Opinião: O ex-marido faleceu, e ela diz que é herdeira dele

Maria Lucia de Oliveira Andrade (de Formiga/MG)

Opinião: O ex-marido faleceu, e ela diz que é herdeira dele
Maria Lucia de Oliveira Andrade é advogada




Quando inicio minha conversa com ele e com ela, expresso meu sentimento de pesar pelo falecimento do irmão deles, ocorrido há cerca de vinte dias. Homem que ainda não completara quarenta anos, era forte e cheio de energia. As circunstâncias em que falecera haviam chocado a cidade. Ao tentar corrigir um defeito em uma colheitadeira de café na sua fazenda, escorregou e caiu dentro do funil da máquina. Sua roupa ficou presa, o que causou seu enforcamento.

Os dois me relatam que a família está desolada. Desde que os pais deles faleceram, esse irmão, por ser o mais velho e o mais presente, tornara-se um amparo para todos. Ajudava-os financeiramente, como também os orientava, aconselhava-os e lhes prestava apoio nos momentos difíceis. Está fazendo – e continuará fazendo – muita falta.

Contam-me que a ex-mulher desse irmão se habilitou como herdeira no inventário. Estão confusos. Se o irmão já era separado dela, por que ela está achando que herdará os bens dele? Querem entender melhor esse assunto, antes de decidirem o que fazer.

Pergunto-lhes se o irmão falecido era separado ou divorciado, e, se era apenas separado, há quanto tempo o era.

Respondem que ele era separado há um ano e meio. A ex-mulher o deixara depois de ter descoberto um casinho extraconjugal que ele teve na fazenda e após receber um não ao ultimato que ela lhe dera para se mudarem para a cidade.

O casamento durara apenas três anos. Na opinião deles, irmãos, a principal causa foram as discussões desgastantes geradas por interesses completamente diferentes. Ele, um homem que adorava viver no campo; ela, uma mulher com vocação para ser cidadã do mundo, que gostava de viajar e viver na cidade.

Antes do casamento, a família o alertou a respeito dessa diferença que saltava aos olhos, a qual poderia tornar difícil a vida a dois, mas ele pensou que, com o casamento, conseguiriam conciliar os interesses. Não conseguiram. Acreditam que o irmão logo tomaria as providências para formalizar a separação, pois tanto ele quanto ela viviam como se solteiros fossem. Porém, infelizmente, a morte chegou antes.

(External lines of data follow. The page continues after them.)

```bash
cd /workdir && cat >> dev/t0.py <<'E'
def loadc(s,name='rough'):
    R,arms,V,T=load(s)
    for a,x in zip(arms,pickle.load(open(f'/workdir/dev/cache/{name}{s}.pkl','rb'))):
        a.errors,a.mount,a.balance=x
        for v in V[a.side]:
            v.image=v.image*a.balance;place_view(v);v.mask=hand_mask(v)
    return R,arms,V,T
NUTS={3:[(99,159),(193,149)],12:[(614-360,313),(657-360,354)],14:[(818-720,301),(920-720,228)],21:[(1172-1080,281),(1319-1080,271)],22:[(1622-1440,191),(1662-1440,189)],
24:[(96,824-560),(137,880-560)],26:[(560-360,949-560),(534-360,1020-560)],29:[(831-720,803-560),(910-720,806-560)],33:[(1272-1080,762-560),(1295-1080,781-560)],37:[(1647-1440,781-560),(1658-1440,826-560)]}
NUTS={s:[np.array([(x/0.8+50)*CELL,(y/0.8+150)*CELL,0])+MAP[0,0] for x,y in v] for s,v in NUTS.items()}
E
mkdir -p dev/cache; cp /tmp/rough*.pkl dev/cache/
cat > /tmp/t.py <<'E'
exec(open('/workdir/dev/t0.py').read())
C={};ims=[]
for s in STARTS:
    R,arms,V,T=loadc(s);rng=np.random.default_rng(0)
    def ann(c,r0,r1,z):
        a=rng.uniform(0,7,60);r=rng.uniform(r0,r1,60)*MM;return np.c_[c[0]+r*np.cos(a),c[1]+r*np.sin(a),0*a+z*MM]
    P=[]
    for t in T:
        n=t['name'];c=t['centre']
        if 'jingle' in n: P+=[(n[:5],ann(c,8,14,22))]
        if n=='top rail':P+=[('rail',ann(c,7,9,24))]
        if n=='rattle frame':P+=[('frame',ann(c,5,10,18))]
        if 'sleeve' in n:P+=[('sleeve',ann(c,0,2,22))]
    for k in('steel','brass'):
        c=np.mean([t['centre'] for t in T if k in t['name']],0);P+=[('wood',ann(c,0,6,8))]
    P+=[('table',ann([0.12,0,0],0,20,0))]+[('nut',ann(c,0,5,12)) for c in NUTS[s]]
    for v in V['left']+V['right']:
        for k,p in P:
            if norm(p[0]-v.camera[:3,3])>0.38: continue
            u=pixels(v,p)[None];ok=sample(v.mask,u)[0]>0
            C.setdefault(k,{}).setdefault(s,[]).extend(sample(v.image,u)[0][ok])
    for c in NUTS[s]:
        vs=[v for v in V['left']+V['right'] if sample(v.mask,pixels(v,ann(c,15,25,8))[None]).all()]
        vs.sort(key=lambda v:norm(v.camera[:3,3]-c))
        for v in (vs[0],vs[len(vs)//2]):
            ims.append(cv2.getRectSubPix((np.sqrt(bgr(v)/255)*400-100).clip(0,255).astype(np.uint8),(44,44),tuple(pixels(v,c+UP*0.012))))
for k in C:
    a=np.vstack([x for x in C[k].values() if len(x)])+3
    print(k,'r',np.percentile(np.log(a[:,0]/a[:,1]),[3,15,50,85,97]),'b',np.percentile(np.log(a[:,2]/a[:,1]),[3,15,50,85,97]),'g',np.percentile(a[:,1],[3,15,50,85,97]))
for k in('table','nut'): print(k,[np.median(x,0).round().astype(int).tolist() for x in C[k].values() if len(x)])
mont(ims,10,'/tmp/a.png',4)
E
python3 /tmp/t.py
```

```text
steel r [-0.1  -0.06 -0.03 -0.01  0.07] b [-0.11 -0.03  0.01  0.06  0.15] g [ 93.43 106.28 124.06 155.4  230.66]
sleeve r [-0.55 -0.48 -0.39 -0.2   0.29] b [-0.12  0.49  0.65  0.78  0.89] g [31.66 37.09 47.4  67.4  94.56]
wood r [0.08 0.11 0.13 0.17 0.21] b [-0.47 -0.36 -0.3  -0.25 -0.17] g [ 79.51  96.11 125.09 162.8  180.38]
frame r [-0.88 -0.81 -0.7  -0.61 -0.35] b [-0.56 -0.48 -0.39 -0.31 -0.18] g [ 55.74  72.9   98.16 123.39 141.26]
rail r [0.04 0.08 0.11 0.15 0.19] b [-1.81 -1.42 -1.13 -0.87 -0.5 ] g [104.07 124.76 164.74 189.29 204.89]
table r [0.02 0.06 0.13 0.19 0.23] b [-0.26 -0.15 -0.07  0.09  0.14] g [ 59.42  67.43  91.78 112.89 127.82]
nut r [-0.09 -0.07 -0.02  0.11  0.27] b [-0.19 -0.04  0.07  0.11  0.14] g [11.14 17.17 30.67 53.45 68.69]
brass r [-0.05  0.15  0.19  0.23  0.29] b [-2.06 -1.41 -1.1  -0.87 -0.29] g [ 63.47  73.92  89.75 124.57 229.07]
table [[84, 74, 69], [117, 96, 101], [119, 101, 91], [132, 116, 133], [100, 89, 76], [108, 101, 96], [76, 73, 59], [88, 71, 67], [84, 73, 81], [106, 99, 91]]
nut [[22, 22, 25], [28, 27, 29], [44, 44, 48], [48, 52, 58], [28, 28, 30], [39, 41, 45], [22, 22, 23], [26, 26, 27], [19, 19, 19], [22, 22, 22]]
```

Explico a eles que a situação em que se encontrava o casal é chamada de separação de fato. Ocorre quando o casal se separa, mas não recorre aos meios legais para formalizar a separação. Deixa de viver como casado, mas permanece no estado civil de casado. Se o irmão e a mulher estavam separados de fato há menos de dois anos, ela é mesmo herdeira necessária dele. Herdeiros necessários são descendentes, ascendentes e cônjuge, os quais têm direito à parte legítima da herança.

Já me disseram que o irmão não deixou pais vivos. Pergunto se ele deixou filhos ou avós vivos, e se vivia em união estável com alguém. Eles me dizem que não. Como ele não teve filhos, não tem pais ou avós vivos nem tinha união estável com outra pessoa, a ex-cunhada deles será a herdeira da totalidade do patrimônio. É que o falecimento se deu antes que se completassem dois anos de separação de fato. Ela só não herdará a totalidade se ele tiver deixado um testamento, destinando a outras pessoas os 50% que não integram a parte legítima.

“Ele não deixou testamento. Nós, como irmãos, não temos direito a parte da herança?” – perguntam. Não têm. Os irmãos são herdeiros colaterais, e ocupam o quarto lugar na sucessão. Só têm direito à herança se o falecido não tiver descendentes, ascendentes nem cônjuge/companheiro.

Repito: como me expuseram, a separação de fato não completara dois anos quando o irmão deles faleceu. Nesse caso, a lei reconhece o direito da ex-mulher à herança deixada por ele.

Mesmo que, na data de falecimento, houvesse já, em andamento, um processo de divórcio, o estado civil ainda não teria mudado – a ex-cunhada seria considerada viúva e herdaria.

Esses são os aspectos que certamente a ex-cunhada trará à discussão, já que se habilitou no processo de inventário. Que saibam desde já.